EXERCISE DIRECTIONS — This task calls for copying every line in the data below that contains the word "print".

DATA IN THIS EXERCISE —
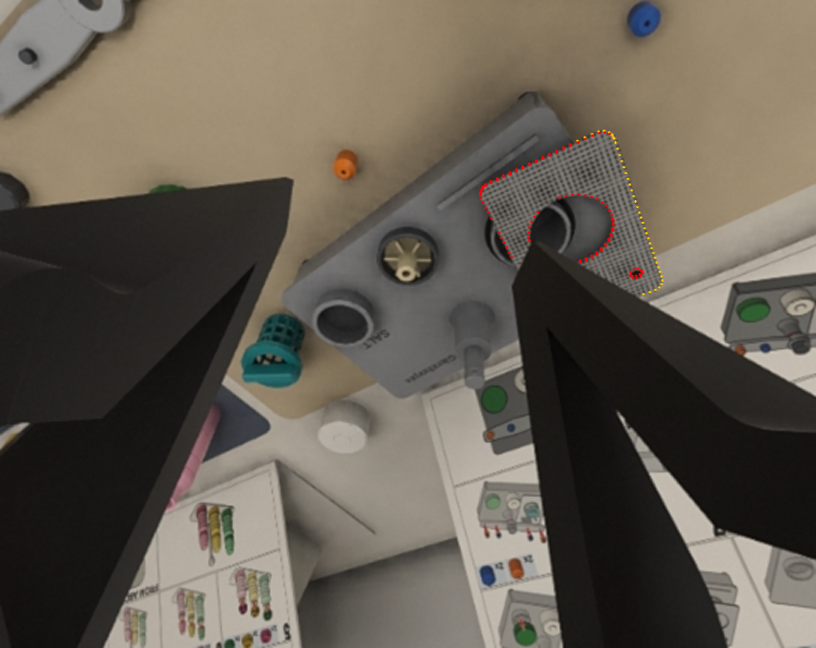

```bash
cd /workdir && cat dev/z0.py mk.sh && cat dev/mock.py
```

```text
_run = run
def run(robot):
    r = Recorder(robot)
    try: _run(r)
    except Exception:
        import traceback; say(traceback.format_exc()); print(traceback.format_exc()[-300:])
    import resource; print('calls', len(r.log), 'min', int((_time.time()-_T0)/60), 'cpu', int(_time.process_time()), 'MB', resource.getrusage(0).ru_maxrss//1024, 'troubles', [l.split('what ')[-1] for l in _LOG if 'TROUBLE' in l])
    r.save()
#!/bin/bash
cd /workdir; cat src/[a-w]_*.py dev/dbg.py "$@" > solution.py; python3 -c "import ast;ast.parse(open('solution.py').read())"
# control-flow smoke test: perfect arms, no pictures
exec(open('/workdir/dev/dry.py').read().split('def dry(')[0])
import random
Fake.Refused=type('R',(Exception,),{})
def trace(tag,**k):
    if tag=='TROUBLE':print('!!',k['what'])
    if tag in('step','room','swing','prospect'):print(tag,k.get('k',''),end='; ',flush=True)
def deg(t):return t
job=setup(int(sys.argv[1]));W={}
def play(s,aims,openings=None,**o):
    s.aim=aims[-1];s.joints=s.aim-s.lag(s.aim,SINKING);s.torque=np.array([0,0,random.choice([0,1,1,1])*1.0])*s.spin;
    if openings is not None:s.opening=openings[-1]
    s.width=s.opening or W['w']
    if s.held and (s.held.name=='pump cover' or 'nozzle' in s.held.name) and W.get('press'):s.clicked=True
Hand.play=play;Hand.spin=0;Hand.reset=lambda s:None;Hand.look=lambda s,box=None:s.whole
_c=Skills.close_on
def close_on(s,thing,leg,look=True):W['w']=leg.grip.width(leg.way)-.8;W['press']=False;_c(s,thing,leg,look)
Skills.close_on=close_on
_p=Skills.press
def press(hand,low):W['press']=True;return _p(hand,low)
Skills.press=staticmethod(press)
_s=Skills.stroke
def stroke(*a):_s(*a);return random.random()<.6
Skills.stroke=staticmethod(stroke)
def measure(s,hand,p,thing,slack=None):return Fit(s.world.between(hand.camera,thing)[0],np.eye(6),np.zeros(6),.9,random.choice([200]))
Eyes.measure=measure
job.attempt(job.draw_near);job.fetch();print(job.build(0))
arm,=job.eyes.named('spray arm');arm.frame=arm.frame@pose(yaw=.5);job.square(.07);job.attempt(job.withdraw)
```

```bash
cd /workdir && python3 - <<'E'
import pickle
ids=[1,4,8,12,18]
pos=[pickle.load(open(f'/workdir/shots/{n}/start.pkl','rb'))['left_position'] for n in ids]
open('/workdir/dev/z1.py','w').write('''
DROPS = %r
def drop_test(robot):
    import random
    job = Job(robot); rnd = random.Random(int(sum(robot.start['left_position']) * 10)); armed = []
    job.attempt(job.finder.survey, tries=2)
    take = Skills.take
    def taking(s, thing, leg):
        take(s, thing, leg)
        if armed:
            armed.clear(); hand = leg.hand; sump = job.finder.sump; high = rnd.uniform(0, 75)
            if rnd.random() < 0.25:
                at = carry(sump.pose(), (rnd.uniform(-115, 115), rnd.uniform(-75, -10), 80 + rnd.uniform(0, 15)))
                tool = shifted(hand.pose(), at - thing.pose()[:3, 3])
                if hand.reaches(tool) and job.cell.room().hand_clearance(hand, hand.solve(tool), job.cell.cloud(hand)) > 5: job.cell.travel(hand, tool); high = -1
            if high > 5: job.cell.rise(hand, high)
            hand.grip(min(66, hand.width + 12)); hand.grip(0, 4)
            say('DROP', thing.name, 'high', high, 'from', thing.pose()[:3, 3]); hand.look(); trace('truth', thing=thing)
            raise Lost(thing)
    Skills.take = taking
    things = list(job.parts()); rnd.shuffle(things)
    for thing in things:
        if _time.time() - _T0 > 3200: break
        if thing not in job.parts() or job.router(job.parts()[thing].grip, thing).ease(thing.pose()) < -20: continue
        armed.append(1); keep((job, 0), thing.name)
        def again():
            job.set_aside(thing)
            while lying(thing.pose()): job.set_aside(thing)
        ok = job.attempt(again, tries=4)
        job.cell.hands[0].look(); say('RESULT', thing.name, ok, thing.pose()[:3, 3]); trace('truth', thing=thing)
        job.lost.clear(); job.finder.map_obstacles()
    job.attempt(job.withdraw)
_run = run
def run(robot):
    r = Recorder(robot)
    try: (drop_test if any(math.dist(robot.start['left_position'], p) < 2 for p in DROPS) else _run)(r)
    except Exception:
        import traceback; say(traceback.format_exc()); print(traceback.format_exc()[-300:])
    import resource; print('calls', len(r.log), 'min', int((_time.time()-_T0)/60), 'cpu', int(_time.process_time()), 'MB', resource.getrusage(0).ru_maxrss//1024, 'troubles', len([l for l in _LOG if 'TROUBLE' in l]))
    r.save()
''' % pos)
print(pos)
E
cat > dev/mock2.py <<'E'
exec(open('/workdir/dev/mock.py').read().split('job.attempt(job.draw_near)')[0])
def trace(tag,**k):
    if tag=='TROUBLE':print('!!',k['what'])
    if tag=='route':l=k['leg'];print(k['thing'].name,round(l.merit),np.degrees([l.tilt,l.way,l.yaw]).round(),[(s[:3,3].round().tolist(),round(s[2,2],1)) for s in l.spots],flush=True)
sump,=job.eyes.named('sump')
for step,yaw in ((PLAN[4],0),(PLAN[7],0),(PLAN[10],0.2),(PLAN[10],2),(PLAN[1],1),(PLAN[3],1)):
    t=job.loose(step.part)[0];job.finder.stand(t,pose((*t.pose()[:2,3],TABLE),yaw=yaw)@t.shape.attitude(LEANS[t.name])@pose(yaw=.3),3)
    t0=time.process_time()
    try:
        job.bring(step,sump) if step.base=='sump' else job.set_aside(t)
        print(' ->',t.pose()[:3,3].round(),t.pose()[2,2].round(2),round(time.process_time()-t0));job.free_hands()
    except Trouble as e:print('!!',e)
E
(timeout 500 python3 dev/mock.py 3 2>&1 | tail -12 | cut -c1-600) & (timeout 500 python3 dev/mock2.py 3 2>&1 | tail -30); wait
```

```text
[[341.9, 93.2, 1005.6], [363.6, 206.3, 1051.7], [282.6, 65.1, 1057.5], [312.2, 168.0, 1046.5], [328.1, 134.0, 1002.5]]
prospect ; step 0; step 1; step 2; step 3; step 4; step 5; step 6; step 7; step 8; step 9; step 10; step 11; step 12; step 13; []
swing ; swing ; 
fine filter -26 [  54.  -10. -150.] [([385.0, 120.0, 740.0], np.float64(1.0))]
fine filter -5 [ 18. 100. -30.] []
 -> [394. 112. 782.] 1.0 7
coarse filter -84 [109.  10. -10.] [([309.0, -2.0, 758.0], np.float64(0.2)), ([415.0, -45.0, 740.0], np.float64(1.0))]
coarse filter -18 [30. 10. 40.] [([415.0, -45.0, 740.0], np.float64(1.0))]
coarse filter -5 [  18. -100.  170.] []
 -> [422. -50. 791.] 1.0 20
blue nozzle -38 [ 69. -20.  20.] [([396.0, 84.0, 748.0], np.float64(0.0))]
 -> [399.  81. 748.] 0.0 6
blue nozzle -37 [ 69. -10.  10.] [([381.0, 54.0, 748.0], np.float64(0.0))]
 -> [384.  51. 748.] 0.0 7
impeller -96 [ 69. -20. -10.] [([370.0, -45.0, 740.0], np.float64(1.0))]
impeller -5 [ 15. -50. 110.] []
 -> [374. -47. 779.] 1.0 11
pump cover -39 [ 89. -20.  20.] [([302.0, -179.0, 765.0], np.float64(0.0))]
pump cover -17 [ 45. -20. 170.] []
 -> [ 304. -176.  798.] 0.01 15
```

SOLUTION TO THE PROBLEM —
        import traceback; say(traceback.format_exc()); print(traceback.format_exc()[-300:])
    import resource; print('calls', len(r.log), 'min', int((_time.time()-_T0)/60), 'cpu', int(_time.process_time()), 'MB', resource.getrusage(0).ru_maxrss//1024, 'troubles', [l.split('what ')[-1] for l in _LOG if 'TROUBLE' in l])
    if tag=='TROUBLE':print('!!',k['what'])
    if tag in('step','room','swing','prospect'):print(tag,k.get('k',''),end='; ',flush=True)
job.attempt(job.draw_near);job.fetch();print(job.build(0))
        import traceback; say(traceback.format_exc()); print(traceback.format_exc()[-300:])
    import resource; print('calls', len(r.log), 'min', int((_time.time()-_T0)/60), 'cpu', int(_time.process_time()), 'MB', resource.getrusage(0).ru_maxrss//1024, 'troubles', len([l for l in _LOG if 'TROUBLE' in l]))
print(pos)
    if tag=='TROUBLE':print('!!',k['what'])
    if tag=='route':l=k['leg'];print(k['thing'].name,round(l.merit),np.degrees([l.tilt,l.way,l.yaw]).round(),[(s[:3,3].round().tolist(),round(s[2,2],1)) for s in l.spots],flush=True)
        print(' ->',t.pose()[:3,3].round(),t.pose()[2,2].round(2),round(time.process_time()-t0));job.free_hands()
    except Trouble as e:print('!!',e)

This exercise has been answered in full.